Chapter Three:
Ania:
Location:
Moscow, Russia
Diary Entry:
Ania
Night One
We couldn’t stay
there. The power was gone. Most of our neighbors had vanished. Mother packed up
what we had left and took my sister and I along with her. We had to walk through
the endless miles of sand. My sister, Olga, complained for the first part of the
trip. I shushed her and patted her on the head.
“Please be
quiet,” I whispered. My heart stung as her lower lip quivered.
“Look,” I told
her. “I know you’re hungry and all. So are we. Please bear with it a little bit
longer.” Olga sniffed as I pulled her into my arms.
“Keep up,
girls!” Mother shouted.
“Yes!” we
shouted. We weren’t the only ones leaving our homes. It didn’t take us long to
be joined by the remainder of our neighbors. They too looked tired and confused.
I had never seen sand and snow mixed together before in my life. My mother
couldn’t believe what she was seeing either. The sand started to wear down my
boots.
“Where exactly
are we going?” I asked.
“I have no idea,
baby,” Mother said. I pulled Olga up into a piggy back ride.
We were still
walking by sundown. Our neighbors walked with no direction in mind. I began to
feel my own hunger as my shoulders ached from carrying a sleeping Olga on my
back. The sand seemed endless. Many people in the crowd stopped to catch their
breath.
“Mama,” I said.
“Can we stop now?”
“No,” she said.
“But where are
going?”
“I don’t know.
We can’t stay here.” She kept saying that, but I didn’t think she knew what to
do. I looked around as we walked up a small hill of sand and snow. Nobody seems
to coming up with any ideas of what to do next. I tried to shake my sister
awake.
“Oi, oi, oi,” I
whispered. “Get up. Come on now.”
“Let her sleep,
Ania,” Mother said.
“But Olga’s
hurting my back.”
“Then give her
to me. You can carry the bags.” To my surprise, the bags were a lot lighter than
my sleeping sister. It wasn’t snowing tonight, but this sand flooding the
streets only slowed to a crawl. The setting sun only brought more questions.
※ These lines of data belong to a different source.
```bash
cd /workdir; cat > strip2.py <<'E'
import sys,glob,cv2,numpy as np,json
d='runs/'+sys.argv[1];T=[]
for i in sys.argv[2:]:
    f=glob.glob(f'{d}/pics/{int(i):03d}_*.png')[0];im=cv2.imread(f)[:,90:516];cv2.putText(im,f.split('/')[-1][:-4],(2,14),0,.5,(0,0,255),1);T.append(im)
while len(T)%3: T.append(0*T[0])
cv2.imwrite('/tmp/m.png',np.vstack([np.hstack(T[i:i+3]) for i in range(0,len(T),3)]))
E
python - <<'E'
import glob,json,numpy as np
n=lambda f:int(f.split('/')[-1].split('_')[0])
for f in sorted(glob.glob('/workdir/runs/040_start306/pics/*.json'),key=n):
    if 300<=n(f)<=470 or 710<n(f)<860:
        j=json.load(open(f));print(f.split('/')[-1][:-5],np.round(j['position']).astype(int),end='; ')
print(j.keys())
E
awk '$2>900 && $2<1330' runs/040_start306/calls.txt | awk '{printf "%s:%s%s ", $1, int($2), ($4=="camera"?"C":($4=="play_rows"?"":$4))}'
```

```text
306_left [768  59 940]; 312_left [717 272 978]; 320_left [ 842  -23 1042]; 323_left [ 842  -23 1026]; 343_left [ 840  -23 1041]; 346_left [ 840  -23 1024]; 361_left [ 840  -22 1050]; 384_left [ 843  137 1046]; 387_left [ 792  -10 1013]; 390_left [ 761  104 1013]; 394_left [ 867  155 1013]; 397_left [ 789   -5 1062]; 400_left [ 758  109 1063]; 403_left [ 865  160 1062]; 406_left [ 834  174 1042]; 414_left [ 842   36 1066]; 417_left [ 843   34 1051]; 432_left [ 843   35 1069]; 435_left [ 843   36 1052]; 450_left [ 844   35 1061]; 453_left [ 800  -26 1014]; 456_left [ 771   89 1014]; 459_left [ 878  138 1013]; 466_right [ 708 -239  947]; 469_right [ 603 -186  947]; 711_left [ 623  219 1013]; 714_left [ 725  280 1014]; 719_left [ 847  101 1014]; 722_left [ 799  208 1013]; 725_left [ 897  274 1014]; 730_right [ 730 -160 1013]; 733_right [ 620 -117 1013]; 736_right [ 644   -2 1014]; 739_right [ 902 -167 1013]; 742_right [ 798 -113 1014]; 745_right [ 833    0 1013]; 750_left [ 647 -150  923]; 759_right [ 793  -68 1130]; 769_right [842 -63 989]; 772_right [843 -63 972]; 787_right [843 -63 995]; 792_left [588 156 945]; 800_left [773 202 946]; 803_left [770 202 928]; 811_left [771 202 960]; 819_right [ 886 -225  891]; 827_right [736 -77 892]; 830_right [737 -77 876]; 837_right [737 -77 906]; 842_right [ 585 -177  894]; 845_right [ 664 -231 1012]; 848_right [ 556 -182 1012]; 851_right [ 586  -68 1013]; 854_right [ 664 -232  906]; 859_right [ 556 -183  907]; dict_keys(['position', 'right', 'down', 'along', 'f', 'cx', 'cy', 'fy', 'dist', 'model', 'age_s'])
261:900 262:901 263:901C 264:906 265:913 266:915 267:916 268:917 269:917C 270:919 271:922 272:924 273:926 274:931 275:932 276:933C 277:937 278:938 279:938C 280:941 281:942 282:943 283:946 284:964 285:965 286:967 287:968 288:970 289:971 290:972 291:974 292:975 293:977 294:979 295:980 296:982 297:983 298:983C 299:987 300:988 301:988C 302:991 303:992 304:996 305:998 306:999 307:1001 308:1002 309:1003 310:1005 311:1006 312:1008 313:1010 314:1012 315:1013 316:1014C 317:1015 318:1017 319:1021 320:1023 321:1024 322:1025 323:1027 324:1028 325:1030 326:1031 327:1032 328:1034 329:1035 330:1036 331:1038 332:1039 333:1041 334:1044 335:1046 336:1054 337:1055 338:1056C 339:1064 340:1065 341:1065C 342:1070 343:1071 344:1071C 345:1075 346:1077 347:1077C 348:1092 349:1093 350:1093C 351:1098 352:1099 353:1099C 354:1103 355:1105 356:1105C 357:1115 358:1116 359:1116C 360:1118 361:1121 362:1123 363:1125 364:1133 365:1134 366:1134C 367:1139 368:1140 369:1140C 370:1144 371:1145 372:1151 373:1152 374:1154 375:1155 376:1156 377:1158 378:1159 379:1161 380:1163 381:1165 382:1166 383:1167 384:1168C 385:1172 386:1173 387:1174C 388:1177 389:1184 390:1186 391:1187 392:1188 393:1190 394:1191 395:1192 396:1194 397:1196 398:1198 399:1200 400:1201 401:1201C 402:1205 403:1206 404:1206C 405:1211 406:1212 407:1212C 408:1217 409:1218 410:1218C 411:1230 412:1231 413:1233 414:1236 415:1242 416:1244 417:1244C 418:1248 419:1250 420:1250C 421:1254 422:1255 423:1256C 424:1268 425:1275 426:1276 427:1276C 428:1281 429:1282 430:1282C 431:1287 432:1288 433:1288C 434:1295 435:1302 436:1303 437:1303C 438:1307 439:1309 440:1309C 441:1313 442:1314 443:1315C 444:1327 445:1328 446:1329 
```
Where would we sleep tonight? What were we going to do now? My thoughts were
interrupted by my stomach growling.
“Mama, I’m
hungry,” I said.
“Look in the
small bag,” Mother said without turning around.
“The small bag,”
I repeated. I pulled up the small bag that I had tied around my hip and pulled
it open. I frowned and then my face went blank. Dried pork sticks? I am not one
for dried foods, but given this situation, I reached inside.
“Do you want
any, Mama?” I asked.
“I’ll take one,”
she said.
“Okay.” I pulled
out about four sticks.
“Don’t overdo
it,” Mother said. “We need to preserve our rations until we could find more
food.” I wondered when that would be as I handed her two of the four sticks I
pulled out.
“Are these
enough?” I asked. Mother turned her head and looked at the sticks handed to her.
“Yes, thank you,” she said. As I chewed on a dry stick, I wondered how long this would last before things could go back to normal. Would they even go back to normal? We walked out of our neighborhood just as night fell. The city looked just as covered sand and snow as former neighborhood.